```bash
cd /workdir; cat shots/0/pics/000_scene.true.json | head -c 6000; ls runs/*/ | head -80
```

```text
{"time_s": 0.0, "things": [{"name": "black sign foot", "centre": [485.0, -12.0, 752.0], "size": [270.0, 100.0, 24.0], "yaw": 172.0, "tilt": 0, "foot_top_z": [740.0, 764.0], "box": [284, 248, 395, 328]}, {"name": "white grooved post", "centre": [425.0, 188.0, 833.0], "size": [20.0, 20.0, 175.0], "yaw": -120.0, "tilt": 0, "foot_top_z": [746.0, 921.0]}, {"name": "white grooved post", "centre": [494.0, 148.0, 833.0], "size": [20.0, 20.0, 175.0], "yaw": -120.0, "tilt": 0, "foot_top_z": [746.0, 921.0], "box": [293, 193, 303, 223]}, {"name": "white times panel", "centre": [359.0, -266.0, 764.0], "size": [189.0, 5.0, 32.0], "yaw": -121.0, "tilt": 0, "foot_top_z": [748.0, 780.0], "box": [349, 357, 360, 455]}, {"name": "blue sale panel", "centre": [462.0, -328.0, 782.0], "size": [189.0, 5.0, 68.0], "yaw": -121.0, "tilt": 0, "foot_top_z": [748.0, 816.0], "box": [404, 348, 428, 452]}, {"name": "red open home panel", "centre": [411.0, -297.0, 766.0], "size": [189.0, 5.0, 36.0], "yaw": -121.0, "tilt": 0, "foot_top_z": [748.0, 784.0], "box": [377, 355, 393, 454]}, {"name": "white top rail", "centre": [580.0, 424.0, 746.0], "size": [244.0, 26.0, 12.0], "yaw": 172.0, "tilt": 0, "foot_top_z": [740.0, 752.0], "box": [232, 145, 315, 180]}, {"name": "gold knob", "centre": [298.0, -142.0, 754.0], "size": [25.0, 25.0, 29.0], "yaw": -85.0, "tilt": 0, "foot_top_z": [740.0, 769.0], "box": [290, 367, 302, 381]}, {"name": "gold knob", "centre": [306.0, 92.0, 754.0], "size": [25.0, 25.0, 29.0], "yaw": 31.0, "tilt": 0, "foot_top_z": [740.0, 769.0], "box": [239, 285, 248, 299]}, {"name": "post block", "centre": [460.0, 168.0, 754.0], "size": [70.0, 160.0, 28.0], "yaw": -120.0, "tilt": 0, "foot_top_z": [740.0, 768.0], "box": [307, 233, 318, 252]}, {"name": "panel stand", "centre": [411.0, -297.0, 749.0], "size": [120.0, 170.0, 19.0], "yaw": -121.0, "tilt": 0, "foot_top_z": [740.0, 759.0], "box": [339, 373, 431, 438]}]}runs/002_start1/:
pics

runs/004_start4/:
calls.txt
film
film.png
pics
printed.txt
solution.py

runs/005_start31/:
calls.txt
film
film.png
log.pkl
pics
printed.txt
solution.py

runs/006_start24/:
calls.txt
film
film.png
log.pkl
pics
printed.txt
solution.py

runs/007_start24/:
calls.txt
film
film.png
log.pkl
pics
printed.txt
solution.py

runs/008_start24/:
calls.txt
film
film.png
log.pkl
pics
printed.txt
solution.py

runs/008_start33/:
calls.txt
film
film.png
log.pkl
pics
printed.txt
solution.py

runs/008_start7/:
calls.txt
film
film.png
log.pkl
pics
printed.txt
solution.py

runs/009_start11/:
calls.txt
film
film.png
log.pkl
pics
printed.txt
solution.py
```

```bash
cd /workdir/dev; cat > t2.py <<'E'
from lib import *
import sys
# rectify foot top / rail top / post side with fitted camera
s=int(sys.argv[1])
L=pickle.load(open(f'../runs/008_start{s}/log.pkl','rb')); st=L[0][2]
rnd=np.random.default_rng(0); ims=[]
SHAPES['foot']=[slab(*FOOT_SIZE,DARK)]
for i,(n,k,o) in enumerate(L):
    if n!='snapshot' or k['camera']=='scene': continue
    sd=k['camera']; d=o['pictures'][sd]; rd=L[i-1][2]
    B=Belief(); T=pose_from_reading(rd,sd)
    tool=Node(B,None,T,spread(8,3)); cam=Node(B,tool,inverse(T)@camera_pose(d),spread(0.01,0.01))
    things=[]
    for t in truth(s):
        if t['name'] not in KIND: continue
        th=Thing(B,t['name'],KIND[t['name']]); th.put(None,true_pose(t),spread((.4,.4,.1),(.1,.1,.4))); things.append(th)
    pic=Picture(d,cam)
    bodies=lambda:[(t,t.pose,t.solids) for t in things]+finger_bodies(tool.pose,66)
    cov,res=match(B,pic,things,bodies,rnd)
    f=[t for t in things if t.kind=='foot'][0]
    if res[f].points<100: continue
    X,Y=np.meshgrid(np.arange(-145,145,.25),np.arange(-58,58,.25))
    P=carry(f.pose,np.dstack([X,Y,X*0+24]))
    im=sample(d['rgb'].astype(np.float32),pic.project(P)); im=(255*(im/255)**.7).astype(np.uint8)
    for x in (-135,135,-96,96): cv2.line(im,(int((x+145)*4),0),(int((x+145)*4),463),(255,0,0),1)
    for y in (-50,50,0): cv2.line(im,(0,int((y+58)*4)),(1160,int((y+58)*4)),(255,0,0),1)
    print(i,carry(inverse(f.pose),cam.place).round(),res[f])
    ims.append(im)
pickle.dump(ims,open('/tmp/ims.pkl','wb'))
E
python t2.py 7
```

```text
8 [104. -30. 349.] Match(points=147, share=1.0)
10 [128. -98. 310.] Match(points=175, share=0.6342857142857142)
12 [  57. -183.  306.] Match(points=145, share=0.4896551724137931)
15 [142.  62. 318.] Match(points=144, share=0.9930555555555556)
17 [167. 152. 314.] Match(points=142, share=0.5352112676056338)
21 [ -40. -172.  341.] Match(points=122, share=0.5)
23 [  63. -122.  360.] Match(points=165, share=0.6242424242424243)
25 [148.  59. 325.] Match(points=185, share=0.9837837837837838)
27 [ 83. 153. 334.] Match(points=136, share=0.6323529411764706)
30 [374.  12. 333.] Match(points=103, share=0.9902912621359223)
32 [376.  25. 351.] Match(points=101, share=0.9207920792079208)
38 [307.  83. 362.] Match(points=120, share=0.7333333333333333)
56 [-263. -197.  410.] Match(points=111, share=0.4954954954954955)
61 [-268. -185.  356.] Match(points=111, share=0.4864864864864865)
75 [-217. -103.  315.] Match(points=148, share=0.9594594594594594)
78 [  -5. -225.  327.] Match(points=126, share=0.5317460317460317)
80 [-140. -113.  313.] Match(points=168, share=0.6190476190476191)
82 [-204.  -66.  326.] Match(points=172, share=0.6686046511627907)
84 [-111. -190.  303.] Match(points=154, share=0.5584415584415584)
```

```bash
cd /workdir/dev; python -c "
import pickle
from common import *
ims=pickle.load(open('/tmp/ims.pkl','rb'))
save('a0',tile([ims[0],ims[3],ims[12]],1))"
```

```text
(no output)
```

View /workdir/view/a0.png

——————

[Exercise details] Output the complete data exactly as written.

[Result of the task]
```bash
cd /workdir; cat shots/0/pics/000_scene.true.json | head -c 6000; ls runs/*/ | head -80
```

```text
{"time_s": 0.0, "things": [{"name": "black sign foot", "centre": [485.0, -12.0, 752.0], "size": [270.0, 100.0, 24.0], "yaw": 172.0, "tilt": 0, "foot_top_z": [740.0, 764.0], "box": [284, 248, 395, 328]}, {"name": "white grooved post", "centre": [425.0, 188.0, 833.0], "size": [20.0, 20.0, 175.0], "yaw": -120.0, "tilt": 0, "foot_top_z": [746.0, 921.0]}, {"name": "white grooved post", "centre": [494.0, 148.0, 833.0], "size": [20.0, 20.0, 175.0], "yaw": -120.0, "tilt": 0, "foot_top_z": [746.0, 921.0], "box": [293, 193, 303, 223]}, {"name": "white times panel", "centre": [359.0, -266.0, 764.0], "size": [189.0, 5.0, 32.0], "yaw": -121.0, "tilt": 0, "foot_top_z": [748.0, 780.0], "box": [349, 357, 360, 455]}, {"name": "blue sale panel", "centre": [462.0, -328.0, 782.0], "size": [189.0, 5.0, 68.0], "yaw": -121.0, "tilt": 0, "foot_top_z": [748.0, 816.0], "box": [404, 348, 428, 452]}, {"name": "red open home panel", "centre": [411.0, -297.0, 766.0], "size": [189.0, 5.0, 36.0], "yaw": -121.0, "tilt": 0, "foot_top_z": [748.0, 784.0], "box": [377, 355, 393, 454]}, {"name": "white top rail", "centre": [580.0, 424.0, 746.0], "size": [244.0, 26.0, 12.0], "yaw": 172.0, "tilt": 0, "foot_top_z": [740.0, 752.0], "box": [232, 145, 315, 180]}, {"name": "gold knob", "centre": [298.0, -142.0, 754.0], "size": [25.0, 25.0, 29.0], "yaw": -85.0, "tilt": 0, "foot_top_z": [740.0, 769.0], "box": [290, 367, 302, 381]}, {"name": "gold knob", "centre": [306.0, 92.0, 754.0], "size": [25.0, 25.0, 29.0], "yaw": 31.0, "tilt": 0, "foot_top_z": [740.0, 769.0], "box": [239, 285, 248, 299]}, {"name": "post block", "centre": [460.0, 168.0, 754.0], "size": [70.0, 160.0, 28.0], "yaw": -120.0, "tilt": 0, "foot_top_z": [740.0, 768.0], "box": [307, 233, 318, 252]}, {"name": "panel stand", "centre": [411.0, -297.0, 749.0], "size": [120.0, 170.0, 19.0], "yaw": -121.0, "tilt": 0, "foot_top_z": [740.0, 759.0], "box": [339, 373, 431, 438]}]}runs/002_start1/:
pics

runs/004_start4/:
calls.txt
film
film.png
pics
printed.txt
solution.py

runs/005_start31/:
calls.txt
film
film.png
log.pkl
pics
printed.txt
solution.py

runs/006_start24/:
calls.txt
film
film.png
log.pkl
pics
printed.txt
solution.py

runs/007_start24/:
calls.txt
film
film.png
log.pkl
pics
printed.txt
solution.py

runs/008_start24/:
calls.txt
film
film.png
log.pkl
pics
printed.txt
solution.py

runs/008_start33/:
calls.txt
film
film.png
log.pkl
pics
printed.txt
solution.py

runs/008_start7/:
calls.txt
film
film.png
log.pkl
pics
printed.txt
solution.py

runs/009_start11/:
calls.txt
film
film.png
log.pkl
pics
printed.txt
solution.py
```

```bash
cd /workdir/dev; cat > t2.py <<'E'
from lib import *
import sys
# rectify foot top / rail top / post side with fitted camera
s=int(sys.argv[1])
L=pickle.load(open(f'../runs/008_start{s}/log.pkl','rb')); st=L[0][2]
rnd=np.random.default_rng(0); ims=[]
SHAPES['foot']=[slab(*FOOT_SIZE,DARK)]
for i,(n,k,o) in enumerate(L):
    if n!='snapshot' or k['camera']=='scene': continue
    sd=k['camera']; d=o['pictures'][sd]; rd=L[i-1][2]
    B=Belief(); T=pose_from_reading(rd,sd)
    tool=Node(B,None,T,spread(8,3)); cam=Node(B,tool,inverse(T)@camera_pose(d),spread(0.01,0.01))
    things=[]
    for t in truth(s):
        if t['name'] not in KIND: continue
        th=Thing(B,t['name'],KIND[t['name']]); th.put(None,true_pose(t),spread((.4,.4,.1),(.1,.1,.4))); things.append(th)
    pic=Picture(d,cam)
    bodies=lambda:[(t,t.pose,t.solids) for t in things]+finger_bodies(tool.pose,66)
    cov,res=match(B,pic,things,bodies,rnd)
    f=[t for t in things if t.kind=='foot'][0]
    if res[f].points<100: continue
    X,Y=np.meshgrid(np.arange(-145,145,.25),np.arange(-58,58,.25))
    P=carry(f.pose,np.dstack([X,Y,X*0+24]))
    im=sample(d['rgb'].astype(np.float32),pic.project(P)); im=(255*(im/255)**.7).astype(np.uint8)
    for x in (-135,135,-96,96): cv2.line(im,(int((x+145)*4),0),(int((x+145)*4),463),(255,0,0),1)
    for y in (-50,50,0): cv2.line(im,(0,int((y+58)*4)),(1160,int((y+58)*4)),(255,0,0),1)
    print(i,carry(inverse(f.pose),cam.place).round(),res[f])
    ims.append(im)
pickle.dump(ims,open('/tmp/ims.pkl','wb'))
E
python t2.py 7
```

```text
8 [104. -30. 349.] Match(points=147, share=1.0)
10 [128. -98. 310.] Match(points=175, share=0.6342857142857142)
12 [  57. -183.  306.] Match(points=145, share=0.4896551724137931)
15 [142.  62. 318.] Match(points=144, share=0.9930555555555556)
17 [167. 152. 314.] Match(points=142, share=0.5352112676056338)
21 [ -40. -172.  341.] Match(points=122, share=0.5)
23 [  63. -122.  360.] Match(points=165, share=0.6242424242424243)
25 [148.  59. 325.] Match(points=185, share=0.9837837837837838)
27 [ 83. 153. 334.] Match(points=136, share=0.6323529411764706)
30 [374.  12. 333.] Match(points=103, share=0.9902912621359223)
32 [376.  25. 351.] Match(points=101, share=0.9207920792079208)
38 [307.  83. 362.] Match(points=120, share=0.7333333333333333)
56 [-263. -197.  410.] Match(points=111, share=0.4954954954954955)
61 [-268. -185.  356.] Match(points=111, share=0.4864864864864865)
75 [-217. -103.  315.] Match(points=148, share=0.9594594594594594)
78 [  -5. -225.  327.] Match(points=126, share=0.5317460317460317)
80 [-140. -113.  313.] Match(points=168, share=0.6190476190476191)
82 [-204.  -66.  326.] Match(points=172, share=0.6686046511627907)
84 [-111. -190.  303.] Match(points=154, share=0.5584415584415584)
```

```bash
cd /workdir/dev; python -c "
import pickle
from common import *
ims=pickle.load(open('/tmp/ims.pkl','rb'))
save('a0',tile([ims[0],ims[3],ims[12]],1))"
```

```text
(no output)
```

View /workdir/view/a0.png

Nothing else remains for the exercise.